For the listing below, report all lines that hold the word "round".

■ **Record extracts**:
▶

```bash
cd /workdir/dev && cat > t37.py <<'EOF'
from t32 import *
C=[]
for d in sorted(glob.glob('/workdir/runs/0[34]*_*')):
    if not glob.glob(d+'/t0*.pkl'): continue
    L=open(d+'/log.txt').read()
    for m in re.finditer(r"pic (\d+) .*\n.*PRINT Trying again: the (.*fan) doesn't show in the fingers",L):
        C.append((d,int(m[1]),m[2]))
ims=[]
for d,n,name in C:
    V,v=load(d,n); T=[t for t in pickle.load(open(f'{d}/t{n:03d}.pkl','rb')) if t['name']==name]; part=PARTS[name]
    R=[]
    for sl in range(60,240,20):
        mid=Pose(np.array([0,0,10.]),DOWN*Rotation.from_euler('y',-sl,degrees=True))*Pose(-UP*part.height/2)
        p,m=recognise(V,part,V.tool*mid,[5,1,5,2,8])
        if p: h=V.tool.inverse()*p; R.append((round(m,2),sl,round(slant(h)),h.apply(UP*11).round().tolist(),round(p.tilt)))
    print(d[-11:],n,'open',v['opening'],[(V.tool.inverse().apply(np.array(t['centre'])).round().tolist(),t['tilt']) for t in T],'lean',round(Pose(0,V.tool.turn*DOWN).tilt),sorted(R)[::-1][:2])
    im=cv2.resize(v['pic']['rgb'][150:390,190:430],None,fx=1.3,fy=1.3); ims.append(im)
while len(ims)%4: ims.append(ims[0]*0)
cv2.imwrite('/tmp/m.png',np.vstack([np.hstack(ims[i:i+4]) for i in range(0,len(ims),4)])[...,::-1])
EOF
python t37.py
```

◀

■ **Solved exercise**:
        if p: h=V.tool.inverse()*p; R.append((round(m,2),sl,round(slant(h)),h.apply(UP*11).round().tolist(),round(p.tilt)))
    print(d[-11:],n,'open',v['opening'],[(V.tool.inverse().apply(np.array(t['centre'])).round().tolist(),t['tilt']) for t in T],'lean',round(Pose(0,V.tool.turn*DOWN).tilt),sorted(R)[::-1][:2])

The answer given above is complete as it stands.